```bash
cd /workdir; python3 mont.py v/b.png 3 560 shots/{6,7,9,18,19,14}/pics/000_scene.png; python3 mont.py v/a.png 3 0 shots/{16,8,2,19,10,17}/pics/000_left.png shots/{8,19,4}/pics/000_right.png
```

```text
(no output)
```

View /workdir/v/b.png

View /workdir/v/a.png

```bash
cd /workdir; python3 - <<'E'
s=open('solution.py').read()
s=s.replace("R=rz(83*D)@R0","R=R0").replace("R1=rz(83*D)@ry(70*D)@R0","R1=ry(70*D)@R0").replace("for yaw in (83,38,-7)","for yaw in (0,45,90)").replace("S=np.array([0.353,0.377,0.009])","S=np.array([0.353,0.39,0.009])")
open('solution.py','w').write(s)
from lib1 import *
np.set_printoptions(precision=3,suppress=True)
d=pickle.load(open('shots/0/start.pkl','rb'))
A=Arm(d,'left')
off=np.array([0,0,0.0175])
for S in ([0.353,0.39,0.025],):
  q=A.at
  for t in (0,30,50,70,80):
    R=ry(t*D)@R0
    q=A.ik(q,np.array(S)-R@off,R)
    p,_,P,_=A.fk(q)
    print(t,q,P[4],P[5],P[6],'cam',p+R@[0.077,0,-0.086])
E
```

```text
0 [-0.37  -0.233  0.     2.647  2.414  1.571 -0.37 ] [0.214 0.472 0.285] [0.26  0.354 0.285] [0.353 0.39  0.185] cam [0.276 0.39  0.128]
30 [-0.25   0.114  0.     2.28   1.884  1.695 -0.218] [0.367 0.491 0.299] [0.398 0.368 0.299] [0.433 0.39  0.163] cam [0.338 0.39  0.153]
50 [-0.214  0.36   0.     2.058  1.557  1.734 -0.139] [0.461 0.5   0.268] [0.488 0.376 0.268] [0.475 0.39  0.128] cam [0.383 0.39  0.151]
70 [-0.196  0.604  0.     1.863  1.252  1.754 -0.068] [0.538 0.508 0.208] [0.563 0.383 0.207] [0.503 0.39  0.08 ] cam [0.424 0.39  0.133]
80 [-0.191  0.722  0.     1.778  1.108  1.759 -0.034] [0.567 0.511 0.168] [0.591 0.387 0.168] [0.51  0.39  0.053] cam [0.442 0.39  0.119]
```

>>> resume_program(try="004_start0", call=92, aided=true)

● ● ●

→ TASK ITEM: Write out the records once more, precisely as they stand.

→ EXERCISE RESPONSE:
```bash
cd /workdir; python3 mont.py v/b.png 3 560 shots/{6,7,9,18,19,14}/pics/000_scene.png; python3 mont.py v/a.png 3 0 shots/{16,8,2,19,10,17}/pics/000_left.png shots/{8,19,4}/pics/000_right.png
```

```text
(no output)
```

View /workdir/v/b.png

View /workdir/v/a.png

```bash
cd /workdir; python3 - <<'E'
s=open('solution.py').read()
s=s.replace("R=rz(83*D)@R0","R=R0").replace("R1=rz(83*D)@ry(70*D)@R0","R1=ry(70*D)@R0").replace("for yaw in (83,38,-7)","for yaw in (0,45,90)").replace("S=np.array([0.353,0.377,0.009])","S=np.array([0.353,0.39,0.009])")
open('solution.py','w').write(s)
from lib1 import *
np.set_printoptions(precision=3,suppress=True)
d=pickle.load(open('shots/0/start.pkl','rb'))
A=Arm(d,'left')
off=np.array([0,0,0.0175])
for S in ([0.353,0.39,0.025],):
  q=A.at
  for t in (0,30,50,70,80):
    R=ry(t*D)@R0
    q=A.ik(q,np.array(S)-R@off,R)
    p,_,P,_=A.fk(q)
    print(t,q,P[4],P[5],P[6],'cam',p+R@[0.077,0,-0.086])
E
```

```text
0 [-0.37  -0.233  0.     2.647  2.414  1.571 -0.37 ] [0.214 0.472 0.285] [0.26  0.354 0.285] [0.353 0.39  0.185] cam [0.276 0.39  0.128]
30 [-0.25   0.114  0.     2.28   1.884  1.695 -0.218] [0.367 0.491 0.299] [0.398 0.368 0.299] [0.433 0.39  0.163] cam [0.338 0.39  0.153]
50 [-0.214  0.36   0.     2.058  1.557  1.734 -0.139] [0.461 0.5   0.268] [0.488 0.376 0.268] [0.475 0.39  0.128] cam [0.383 0.39  0.151]
70 [-0.196  0.604  0.     1.863  1.252  1.754 -0.068] [0.538 0.508 0.208] [0.563 0.383 0.207] [0.503 0.39  0.08 ] cam [0.424 0.39  0.133]
80 [-0.191  0.722  0.     1.778  1.108  1.759 -0.034] [0.567 0.511 0.168] [0.591 0.387 0.168] [0.51  0.39  0.053] cam [0.442 0.39  0.119]
```

>>> resume_program(try="004_start0", call=92, aided=true)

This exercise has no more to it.